Бенни был скептиком и прожженным циником. Там, где иного охватила бы оторопь, в его голове начинали вращаться шестеренки, а изворотливая душонка задавалась целью выжать из сюжета как можно больше.

Сейчас же выжимать ничего не требовалось. В среде газетчиков то, что ему открылось у канала, назвали бы «незаморочным статейником» или «прыгуном» — сюжет сам запрыгнул в руки, и ради него не требовалось предпринимать различные ухищрения, заниматься переодеваниями и слежкой, канифолить нос и стачивать туфли.

И все же, глядя на дом № 12, он понял, что заморочиться (еще один журнализм) придется. Как минимум в том, как подать материал и с какой стороны поднести к нему фонарь, чтобы осветить для читателя.

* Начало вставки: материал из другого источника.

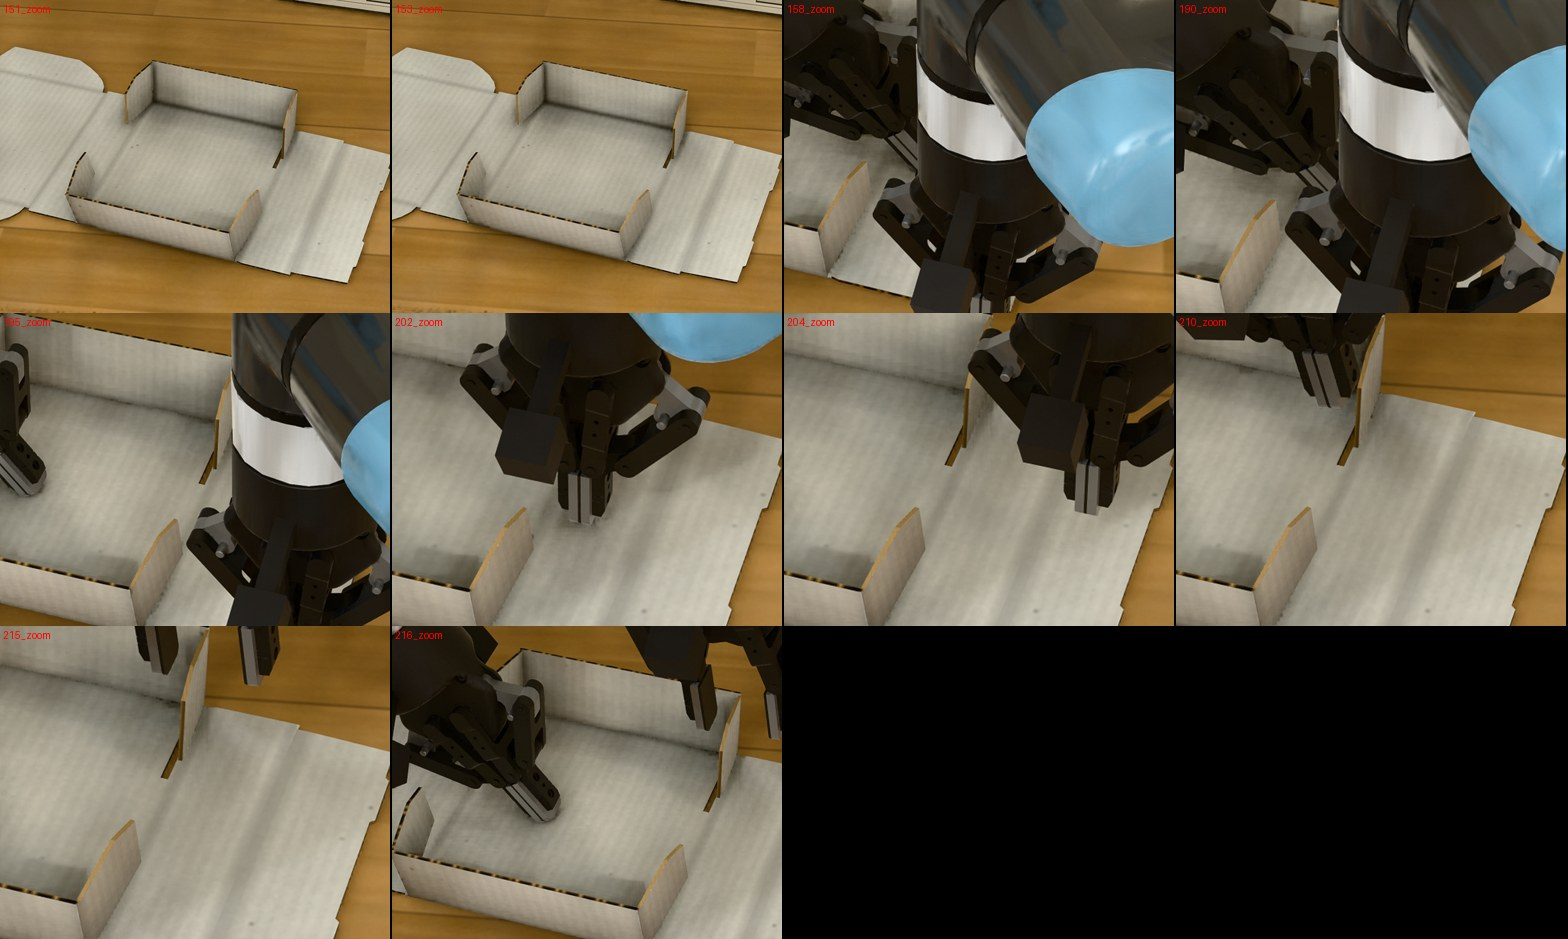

Подлетев к каналу и увидев то, что там происходило, Бенни Трилби не смог сдержать самого грязного ругательства, из тех, которыми пользовались газетчики:

— Абзац!

Решив, что его недостаточно, он добавил:

— Припечатать меня на этом самом месте!

Открывшееся зрелище, несомненно, заслуживало того, чего у Бенни Трилби удостаивались лишь самые острые истории, — восхищения и понюшки душевного трепета.